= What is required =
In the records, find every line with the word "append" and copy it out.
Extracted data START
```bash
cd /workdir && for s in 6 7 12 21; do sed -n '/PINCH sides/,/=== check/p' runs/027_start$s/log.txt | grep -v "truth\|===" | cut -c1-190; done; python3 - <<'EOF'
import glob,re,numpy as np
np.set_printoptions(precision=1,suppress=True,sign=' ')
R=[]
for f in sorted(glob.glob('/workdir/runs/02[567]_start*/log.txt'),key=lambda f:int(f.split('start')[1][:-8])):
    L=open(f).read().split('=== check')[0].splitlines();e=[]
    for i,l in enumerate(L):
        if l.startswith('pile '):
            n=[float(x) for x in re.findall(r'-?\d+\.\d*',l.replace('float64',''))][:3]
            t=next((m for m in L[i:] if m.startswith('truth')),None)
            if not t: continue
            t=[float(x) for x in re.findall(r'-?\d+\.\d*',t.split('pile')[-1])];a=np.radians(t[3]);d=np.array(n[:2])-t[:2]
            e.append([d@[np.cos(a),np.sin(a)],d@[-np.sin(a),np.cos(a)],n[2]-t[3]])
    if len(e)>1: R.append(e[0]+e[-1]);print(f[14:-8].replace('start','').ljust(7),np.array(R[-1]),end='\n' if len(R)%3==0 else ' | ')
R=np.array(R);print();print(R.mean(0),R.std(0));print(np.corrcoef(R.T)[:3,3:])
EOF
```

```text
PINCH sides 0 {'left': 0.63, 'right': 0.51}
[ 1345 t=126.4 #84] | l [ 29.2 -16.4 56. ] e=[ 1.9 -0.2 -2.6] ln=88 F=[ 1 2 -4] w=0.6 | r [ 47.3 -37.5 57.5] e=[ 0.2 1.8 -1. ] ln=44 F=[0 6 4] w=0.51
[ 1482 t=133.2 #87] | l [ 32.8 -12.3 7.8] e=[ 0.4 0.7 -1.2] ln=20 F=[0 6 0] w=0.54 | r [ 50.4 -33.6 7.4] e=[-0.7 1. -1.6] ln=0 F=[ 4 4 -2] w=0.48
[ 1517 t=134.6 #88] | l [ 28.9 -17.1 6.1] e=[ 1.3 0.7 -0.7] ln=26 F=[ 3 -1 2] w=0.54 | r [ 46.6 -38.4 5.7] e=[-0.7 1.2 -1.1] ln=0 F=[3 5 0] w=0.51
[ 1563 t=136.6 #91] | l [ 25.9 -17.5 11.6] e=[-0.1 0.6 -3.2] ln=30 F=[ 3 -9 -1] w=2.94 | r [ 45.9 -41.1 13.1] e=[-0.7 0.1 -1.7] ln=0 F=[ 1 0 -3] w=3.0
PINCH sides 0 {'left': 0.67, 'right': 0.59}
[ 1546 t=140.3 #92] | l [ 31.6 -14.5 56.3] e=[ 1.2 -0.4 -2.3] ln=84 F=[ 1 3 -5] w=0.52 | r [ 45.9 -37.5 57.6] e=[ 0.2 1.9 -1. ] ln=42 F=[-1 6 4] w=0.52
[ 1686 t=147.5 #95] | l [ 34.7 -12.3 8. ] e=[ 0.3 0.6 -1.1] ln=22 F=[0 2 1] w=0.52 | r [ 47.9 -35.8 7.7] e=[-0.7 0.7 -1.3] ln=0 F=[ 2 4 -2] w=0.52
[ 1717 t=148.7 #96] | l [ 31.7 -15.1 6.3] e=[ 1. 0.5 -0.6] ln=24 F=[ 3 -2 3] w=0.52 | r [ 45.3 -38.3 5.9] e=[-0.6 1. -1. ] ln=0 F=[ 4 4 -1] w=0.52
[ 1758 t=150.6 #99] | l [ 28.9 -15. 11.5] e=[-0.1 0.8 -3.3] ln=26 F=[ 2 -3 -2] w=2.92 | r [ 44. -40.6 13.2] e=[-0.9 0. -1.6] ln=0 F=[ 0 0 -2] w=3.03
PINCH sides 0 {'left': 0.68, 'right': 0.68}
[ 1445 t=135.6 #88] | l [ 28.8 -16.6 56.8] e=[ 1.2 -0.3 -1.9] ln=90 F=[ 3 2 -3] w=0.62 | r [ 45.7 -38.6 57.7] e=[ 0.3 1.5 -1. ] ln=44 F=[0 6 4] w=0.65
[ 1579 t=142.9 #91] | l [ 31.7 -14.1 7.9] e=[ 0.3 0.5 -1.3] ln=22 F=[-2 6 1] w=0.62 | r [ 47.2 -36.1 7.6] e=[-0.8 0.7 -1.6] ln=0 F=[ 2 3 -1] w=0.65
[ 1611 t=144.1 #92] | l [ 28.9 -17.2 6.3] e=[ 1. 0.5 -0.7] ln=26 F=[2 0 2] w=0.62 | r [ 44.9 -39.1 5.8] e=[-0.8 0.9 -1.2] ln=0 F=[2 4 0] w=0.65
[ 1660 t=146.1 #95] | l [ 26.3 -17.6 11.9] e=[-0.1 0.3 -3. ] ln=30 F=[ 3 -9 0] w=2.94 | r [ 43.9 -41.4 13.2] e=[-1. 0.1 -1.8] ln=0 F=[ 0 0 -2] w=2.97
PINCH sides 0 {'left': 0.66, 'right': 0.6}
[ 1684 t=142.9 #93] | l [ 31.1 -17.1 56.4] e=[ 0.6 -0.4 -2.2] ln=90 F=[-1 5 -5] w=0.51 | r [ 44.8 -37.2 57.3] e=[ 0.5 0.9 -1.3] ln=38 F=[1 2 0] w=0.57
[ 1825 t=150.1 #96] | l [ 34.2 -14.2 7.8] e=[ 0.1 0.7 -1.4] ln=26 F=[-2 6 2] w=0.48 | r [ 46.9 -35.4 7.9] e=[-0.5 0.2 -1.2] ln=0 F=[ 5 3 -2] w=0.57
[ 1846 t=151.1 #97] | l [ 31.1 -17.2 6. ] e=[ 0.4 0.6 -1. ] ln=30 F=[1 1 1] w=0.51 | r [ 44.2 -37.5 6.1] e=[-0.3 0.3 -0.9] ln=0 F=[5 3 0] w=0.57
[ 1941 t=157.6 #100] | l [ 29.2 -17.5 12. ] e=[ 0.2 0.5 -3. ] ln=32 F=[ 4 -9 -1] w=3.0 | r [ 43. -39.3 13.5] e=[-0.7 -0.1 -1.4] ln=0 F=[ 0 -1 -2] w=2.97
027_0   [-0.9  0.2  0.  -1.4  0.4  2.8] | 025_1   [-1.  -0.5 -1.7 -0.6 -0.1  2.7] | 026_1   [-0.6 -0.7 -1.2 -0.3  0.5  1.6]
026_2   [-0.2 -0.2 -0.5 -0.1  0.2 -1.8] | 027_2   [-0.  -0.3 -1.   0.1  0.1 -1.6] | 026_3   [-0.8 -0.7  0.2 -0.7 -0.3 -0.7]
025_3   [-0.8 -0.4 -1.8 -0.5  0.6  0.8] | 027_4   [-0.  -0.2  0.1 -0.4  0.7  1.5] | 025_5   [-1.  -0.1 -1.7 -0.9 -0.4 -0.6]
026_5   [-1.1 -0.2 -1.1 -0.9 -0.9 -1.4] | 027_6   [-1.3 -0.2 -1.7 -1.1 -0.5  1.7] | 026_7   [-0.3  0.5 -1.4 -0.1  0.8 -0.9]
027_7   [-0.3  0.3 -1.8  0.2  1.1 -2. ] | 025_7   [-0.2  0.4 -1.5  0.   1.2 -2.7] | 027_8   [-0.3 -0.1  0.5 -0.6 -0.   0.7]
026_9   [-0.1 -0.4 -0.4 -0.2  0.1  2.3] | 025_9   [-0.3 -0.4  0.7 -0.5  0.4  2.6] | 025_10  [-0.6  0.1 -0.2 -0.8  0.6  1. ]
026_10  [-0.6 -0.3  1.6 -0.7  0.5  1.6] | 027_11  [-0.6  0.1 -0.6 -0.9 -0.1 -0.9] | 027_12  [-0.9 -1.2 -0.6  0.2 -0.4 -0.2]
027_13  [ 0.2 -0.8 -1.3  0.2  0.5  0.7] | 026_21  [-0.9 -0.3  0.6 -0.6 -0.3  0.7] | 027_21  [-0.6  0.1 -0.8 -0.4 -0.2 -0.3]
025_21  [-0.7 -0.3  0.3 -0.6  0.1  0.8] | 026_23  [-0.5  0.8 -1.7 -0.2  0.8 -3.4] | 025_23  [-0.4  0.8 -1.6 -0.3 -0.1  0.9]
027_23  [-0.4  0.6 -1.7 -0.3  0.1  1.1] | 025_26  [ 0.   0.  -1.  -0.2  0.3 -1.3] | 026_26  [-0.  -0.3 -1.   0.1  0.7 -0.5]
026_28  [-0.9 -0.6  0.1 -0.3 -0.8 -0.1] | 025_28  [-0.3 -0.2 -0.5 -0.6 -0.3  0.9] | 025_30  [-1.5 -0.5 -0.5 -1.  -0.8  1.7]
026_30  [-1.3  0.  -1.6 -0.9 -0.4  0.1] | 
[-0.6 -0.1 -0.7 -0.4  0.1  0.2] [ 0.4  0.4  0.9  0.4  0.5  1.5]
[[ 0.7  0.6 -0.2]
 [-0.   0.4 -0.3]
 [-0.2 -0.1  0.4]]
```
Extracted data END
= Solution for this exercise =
            e.append([d@[np.cos(a),np.sin(a)],d@[-np.sin(a),np.cos(a)],n[2]-t[3]])
    if len(e)>1: R.append(e[0]+e[-1]);print(f[14:-8].replace('start','').ljust(7),np.array(R[-1]),end='\n' if len(R)%3==0 else ' | ')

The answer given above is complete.